Page last updated at 14:00 GMT, Monday, 22 March 2010

Prosecutors must 'raise game' on disabled hate crime

Keith Shortman: "They just decided to pick on a disabled person"

The Crown Prosecution Service should do more to help disabled victims of hate crime, an official has said.

Joanna Perry, of the CPS's equality and diversity unit, said the prosecution service for England and Wales needed to "raise its game" over the issue.

She added that it must secure more successful prosecutions against those who target people with disabilities.

Charity Mencap welcomed the call, saying many people with disabilities were reluctant to report crimes.

New guidelines

Ms Perry's comments follow the case of Fiona Pilkington, who killed herself and her disabled daughter, Francecca Hardwick, 18, after years of abuse from a gang in Barwell, Leicestershire.

And last March a man with learning difficulties, David Askew, collapsed and died after allegedly being harassed by youths in Greater Manchester.

We have to make sure that we are working really hard to prevent these things from happening in the first place
Chief Constable Steve Otter
Association of Chief Police Officers

The CPS has recently issued new guidelines to prosecutors which it says will help increase the number of cases brought to court.

They include a list of common factors in disability hate crime, asking prosecutors to look at whether there has been a pattern of offences, and encouraging more focus on the victim's right to justice.

While the police and prosecution service have had some success in tackling race, religious and homophobic crime, they admit they have been less successful in combating hate crimes targeted at disabled people.

In an interview with the BBC, Ms Perry said: "We think that the CPS could raise its game and that we could better identify where there is hostility against disabled people - in other words, where there's evidence we can bring to the courts' attention that shows that this crime, for example, was not just a robbery, it was a disability hate crime robbery."

'Kicked and punched'

But Ian Kelcey, chairman of the Law Society criminal law committee, warned that many such cases would not make it into court

"A lot of these cases may fall at the first hurdle," he said.

"When people with disabilities realise they've got to go to court, they've got to give evidence, they may feel somewhat disempowered, somewhat reluctant to go to court because of the issue of repercussions."

Fiona Pilkington (l) and daughter Francecca Hardwick
Leicestershire police failed to treat the Pilkingtons' case as hate crime

Police say hate crime against people with disabilities is often difficult to define, but better training has raised awareness.

Chief Constable Steve Otter, from the Association of Chief Police Officers, said agencies needed to work together to tackle the problem.

"There's no doubt we can do more.
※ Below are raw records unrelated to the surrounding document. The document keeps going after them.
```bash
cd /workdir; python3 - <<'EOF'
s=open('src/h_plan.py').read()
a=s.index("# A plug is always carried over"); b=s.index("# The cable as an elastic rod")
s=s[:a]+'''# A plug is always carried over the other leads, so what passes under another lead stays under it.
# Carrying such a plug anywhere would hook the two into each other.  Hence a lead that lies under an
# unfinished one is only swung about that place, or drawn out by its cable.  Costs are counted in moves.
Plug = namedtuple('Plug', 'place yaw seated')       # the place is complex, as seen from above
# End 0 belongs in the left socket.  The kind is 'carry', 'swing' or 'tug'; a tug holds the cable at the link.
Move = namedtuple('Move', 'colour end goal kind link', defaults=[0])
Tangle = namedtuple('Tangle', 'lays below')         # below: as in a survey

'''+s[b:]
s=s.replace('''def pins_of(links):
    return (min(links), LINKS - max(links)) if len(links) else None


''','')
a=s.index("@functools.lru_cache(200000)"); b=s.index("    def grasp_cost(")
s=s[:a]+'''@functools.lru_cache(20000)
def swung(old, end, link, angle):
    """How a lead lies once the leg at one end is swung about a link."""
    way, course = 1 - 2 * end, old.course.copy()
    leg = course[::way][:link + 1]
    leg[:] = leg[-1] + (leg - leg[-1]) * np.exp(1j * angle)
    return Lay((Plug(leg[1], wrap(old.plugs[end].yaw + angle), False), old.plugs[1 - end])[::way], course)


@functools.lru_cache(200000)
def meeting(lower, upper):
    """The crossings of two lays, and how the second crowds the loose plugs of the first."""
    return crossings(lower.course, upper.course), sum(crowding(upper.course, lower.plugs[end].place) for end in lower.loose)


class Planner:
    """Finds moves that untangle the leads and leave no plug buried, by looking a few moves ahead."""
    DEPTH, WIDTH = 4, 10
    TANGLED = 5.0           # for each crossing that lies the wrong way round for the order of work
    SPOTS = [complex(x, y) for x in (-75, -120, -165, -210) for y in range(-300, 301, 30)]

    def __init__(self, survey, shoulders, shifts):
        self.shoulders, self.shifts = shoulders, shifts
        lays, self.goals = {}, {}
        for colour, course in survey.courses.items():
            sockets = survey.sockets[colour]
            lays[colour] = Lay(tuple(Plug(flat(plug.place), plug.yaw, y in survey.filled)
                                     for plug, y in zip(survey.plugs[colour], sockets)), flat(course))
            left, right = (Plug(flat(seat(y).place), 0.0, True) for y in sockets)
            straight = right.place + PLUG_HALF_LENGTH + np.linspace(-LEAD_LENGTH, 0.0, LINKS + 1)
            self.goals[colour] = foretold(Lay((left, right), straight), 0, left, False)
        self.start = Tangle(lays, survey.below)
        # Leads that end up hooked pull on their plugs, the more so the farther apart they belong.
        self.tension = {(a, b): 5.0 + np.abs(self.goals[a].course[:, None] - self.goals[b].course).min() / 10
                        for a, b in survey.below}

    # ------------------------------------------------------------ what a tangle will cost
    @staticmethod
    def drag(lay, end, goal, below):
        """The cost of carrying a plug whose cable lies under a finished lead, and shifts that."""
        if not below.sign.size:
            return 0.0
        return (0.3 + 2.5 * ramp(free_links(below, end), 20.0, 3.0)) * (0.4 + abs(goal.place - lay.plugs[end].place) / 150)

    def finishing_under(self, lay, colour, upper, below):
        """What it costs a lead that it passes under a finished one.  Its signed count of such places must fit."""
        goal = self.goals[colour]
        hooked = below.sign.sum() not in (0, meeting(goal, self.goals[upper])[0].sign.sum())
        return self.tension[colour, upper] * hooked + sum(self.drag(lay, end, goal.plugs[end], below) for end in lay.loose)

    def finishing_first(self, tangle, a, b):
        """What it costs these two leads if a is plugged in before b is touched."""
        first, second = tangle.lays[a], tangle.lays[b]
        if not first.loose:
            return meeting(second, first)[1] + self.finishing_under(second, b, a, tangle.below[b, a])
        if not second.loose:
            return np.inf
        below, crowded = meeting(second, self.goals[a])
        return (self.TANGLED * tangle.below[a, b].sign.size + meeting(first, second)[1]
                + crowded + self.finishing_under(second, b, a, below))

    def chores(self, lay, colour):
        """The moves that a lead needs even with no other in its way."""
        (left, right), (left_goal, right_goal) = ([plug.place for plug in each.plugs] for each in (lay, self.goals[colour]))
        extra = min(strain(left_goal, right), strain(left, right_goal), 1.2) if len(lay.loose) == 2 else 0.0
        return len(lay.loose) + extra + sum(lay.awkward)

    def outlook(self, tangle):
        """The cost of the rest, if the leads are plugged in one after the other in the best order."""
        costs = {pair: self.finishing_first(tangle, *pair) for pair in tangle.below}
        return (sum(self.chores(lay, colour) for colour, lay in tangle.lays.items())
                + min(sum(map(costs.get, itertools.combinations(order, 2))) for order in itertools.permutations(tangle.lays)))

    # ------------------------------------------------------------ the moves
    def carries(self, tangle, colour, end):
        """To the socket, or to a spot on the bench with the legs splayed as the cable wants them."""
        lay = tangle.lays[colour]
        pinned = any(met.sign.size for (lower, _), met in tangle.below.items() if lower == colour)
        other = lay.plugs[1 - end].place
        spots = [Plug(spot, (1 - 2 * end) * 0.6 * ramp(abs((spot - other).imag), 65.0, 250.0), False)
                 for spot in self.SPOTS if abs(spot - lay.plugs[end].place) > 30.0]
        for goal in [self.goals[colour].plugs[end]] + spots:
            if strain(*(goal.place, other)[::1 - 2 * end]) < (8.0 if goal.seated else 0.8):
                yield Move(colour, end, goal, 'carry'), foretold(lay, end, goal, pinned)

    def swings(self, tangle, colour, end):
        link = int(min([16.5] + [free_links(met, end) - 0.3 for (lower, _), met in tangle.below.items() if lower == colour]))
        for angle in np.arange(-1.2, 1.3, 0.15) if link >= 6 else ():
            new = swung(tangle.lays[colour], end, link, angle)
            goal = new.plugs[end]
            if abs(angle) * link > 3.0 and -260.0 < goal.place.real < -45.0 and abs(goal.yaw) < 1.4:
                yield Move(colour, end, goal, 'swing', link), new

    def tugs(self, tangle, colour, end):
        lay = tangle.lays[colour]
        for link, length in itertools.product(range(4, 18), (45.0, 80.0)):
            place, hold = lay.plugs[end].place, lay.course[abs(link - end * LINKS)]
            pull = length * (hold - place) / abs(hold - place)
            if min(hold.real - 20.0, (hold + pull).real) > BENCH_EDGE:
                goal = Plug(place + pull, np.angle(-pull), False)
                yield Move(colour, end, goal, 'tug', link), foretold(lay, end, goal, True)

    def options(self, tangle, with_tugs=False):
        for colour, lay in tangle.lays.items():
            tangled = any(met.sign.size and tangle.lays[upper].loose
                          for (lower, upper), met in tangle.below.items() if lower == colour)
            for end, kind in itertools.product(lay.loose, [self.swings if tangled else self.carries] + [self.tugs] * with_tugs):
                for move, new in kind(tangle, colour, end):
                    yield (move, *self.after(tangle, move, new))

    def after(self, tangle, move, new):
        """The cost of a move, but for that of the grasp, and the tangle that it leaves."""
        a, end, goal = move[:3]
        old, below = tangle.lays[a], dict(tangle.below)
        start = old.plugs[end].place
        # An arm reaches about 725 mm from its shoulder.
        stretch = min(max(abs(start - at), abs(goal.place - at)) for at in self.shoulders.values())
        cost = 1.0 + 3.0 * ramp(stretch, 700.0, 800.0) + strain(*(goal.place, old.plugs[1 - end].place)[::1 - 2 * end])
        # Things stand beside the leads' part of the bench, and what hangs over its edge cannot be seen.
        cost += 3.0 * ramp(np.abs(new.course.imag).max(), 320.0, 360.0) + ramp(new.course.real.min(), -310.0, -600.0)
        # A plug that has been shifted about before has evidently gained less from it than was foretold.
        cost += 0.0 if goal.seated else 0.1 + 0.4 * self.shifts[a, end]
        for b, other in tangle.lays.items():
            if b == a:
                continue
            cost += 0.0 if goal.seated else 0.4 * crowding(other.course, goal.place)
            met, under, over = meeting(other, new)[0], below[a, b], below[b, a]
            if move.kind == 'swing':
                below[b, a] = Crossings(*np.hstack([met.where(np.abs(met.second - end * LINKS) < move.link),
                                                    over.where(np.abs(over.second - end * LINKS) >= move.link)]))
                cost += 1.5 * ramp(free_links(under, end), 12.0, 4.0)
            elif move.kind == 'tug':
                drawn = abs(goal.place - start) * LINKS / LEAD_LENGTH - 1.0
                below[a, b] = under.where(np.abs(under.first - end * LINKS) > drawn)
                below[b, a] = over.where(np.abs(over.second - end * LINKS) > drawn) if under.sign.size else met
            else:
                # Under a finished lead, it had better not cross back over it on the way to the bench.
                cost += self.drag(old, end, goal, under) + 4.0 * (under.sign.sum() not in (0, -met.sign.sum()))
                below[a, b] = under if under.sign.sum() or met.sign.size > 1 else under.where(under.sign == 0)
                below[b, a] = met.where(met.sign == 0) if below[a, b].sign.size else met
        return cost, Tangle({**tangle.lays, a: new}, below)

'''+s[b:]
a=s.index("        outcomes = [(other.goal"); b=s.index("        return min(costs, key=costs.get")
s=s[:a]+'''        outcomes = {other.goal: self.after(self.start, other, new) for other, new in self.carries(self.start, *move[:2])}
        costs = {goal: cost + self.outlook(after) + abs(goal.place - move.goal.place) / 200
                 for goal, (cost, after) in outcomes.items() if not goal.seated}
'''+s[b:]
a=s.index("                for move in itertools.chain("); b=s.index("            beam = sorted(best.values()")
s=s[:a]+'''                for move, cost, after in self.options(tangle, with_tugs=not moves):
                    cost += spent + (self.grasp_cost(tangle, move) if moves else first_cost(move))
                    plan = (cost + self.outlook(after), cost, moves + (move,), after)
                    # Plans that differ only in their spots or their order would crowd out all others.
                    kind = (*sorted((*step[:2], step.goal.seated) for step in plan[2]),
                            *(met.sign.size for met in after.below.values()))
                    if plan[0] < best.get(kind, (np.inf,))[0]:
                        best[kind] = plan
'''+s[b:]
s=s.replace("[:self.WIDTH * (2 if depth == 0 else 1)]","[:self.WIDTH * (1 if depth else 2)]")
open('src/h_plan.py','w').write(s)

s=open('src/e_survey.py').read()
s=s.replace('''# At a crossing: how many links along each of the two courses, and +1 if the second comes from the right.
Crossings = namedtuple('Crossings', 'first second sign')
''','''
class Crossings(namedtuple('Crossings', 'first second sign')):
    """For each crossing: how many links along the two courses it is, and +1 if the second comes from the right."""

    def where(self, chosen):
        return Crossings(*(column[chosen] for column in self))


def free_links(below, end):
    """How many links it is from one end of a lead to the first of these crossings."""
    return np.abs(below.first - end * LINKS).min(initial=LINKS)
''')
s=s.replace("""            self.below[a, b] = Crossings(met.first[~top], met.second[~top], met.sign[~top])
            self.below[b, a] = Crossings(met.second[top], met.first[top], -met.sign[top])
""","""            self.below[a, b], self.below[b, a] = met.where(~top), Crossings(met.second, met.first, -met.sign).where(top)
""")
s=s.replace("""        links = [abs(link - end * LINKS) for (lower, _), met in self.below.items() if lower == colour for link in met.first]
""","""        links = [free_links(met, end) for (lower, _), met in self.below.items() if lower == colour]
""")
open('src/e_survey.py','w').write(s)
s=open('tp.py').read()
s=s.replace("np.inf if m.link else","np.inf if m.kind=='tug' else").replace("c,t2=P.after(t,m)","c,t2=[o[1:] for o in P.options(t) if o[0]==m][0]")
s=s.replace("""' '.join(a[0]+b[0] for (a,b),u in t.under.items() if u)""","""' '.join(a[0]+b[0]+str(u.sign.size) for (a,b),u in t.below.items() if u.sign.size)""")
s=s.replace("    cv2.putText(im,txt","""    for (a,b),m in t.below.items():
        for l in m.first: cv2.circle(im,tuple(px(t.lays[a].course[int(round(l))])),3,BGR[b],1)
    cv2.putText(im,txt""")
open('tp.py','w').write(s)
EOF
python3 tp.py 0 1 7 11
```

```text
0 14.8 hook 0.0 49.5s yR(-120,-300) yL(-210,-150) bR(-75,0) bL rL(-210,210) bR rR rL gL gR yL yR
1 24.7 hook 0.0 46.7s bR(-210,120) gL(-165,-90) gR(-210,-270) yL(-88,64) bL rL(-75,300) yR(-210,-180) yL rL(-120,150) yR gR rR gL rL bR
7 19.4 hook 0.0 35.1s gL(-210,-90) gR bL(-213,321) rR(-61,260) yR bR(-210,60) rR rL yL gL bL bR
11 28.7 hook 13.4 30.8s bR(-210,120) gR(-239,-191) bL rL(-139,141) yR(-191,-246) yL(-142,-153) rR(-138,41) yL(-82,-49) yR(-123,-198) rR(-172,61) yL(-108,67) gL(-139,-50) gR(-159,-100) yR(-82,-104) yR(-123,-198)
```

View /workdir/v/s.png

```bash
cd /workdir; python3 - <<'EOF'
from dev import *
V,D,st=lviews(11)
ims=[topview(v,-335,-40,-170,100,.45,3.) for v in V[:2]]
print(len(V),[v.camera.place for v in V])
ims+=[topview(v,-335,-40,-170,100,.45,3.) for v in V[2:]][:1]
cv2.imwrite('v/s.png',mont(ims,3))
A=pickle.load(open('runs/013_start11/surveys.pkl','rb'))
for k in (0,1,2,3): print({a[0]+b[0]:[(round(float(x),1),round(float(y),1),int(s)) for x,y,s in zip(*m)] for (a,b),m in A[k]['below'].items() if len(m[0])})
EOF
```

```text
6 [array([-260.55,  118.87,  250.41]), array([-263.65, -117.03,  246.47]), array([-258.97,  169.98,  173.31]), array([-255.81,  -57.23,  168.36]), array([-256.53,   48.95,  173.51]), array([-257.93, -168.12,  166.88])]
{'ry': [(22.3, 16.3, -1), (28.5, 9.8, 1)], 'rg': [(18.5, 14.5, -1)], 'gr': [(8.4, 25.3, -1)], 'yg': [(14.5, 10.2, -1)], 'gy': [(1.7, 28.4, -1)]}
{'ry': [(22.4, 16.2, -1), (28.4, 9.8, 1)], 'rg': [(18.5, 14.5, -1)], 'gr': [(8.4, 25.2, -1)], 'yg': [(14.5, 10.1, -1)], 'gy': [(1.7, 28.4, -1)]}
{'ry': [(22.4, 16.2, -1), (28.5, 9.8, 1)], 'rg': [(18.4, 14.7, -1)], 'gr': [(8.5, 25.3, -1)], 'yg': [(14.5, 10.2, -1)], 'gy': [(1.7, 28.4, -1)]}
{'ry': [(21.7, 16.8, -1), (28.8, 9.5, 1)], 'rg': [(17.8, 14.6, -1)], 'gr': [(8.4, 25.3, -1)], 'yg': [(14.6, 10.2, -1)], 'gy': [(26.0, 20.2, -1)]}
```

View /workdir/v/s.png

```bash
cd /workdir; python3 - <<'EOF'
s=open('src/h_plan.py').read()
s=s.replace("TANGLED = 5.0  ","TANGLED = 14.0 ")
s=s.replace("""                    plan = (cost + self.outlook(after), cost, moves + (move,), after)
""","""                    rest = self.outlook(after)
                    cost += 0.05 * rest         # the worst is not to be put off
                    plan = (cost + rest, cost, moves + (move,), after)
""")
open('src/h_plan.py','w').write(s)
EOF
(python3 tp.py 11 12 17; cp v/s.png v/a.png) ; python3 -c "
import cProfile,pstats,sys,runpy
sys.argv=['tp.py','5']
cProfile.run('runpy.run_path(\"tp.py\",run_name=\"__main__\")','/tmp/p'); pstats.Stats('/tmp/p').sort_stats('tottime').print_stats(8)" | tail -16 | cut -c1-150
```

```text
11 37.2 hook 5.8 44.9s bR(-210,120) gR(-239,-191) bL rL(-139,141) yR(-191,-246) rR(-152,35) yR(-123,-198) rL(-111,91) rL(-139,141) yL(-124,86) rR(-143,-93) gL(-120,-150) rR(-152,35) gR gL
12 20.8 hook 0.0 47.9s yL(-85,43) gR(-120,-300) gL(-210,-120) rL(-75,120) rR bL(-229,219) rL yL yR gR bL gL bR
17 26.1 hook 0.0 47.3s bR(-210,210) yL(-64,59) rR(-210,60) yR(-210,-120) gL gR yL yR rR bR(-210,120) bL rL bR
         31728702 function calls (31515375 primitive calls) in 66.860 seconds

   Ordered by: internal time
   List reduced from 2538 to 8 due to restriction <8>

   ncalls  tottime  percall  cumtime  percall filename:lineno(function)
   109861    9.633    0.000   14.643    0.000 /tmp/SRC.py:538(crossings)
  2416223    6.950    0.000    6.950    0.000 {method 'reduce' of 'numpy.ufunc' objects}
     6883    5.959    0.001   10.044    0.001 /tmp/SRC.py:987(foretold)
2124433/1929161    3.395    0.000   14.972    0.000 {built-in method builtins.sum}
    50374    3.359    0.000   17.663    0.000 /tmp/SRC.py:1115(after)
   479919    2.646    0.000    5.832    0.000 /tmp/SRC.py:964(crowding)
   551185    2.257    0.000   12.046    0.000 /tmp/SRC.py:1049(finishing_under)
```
It's very challenging - we have to make sure our officers are trained properly so they can identify disability and mental health issues," he said.

"We have to make sure that we can get the evidence into court in an admissible way and we have to make sure that we are working really hard to prevent these things from happening in the first place."

Disability hate victim Keith Shortman spent two years sleeping under a bridge because he was too scared to stay at home after being targeted.

He told BBC News: "I got kicked and punched to the ground. They just decided to pick on a disabled person.

"They kept banging on the door, waking me up while I was asleep. I didn't want to stay in the house because I didn't want to be terrorised."

'Authority fear'

Mencap says it has conducted research that suggests about 90% of people with learning disabilities have been bullied, many of them victims of crime.

The charity's chief executive Mark Goldring told the BBC: "It's great that the CPS have said this now. A lot of the issue is people don't report it, and people are scared to report. They're scared of coming into contact with authority.

"When they do, they're seen as being unreliable, very difficult to pin down - people with a learning difficulty find it very hard to express themselves.

"People with all disabilities fear that contact with authority, then authority thinks they're not going to be very reliable witnesses."

Disability charity Scope said recognition of the need to tackle hate crime was long overdue.

Ruth Scott, policy and campaigns director of Scope, said: "Too many disabled people are being denied justice for the crimes committed against them and conviction rates for disability hate crimes are still much lower than other types of hate crime.

"New guidelines for police are a step in the right direction. Police officers and prosecutors need much clearer guidance and training on how to recognise, investigate and prosecute disability hate crimes if disabled people are to have any confidence in the criminal justice system."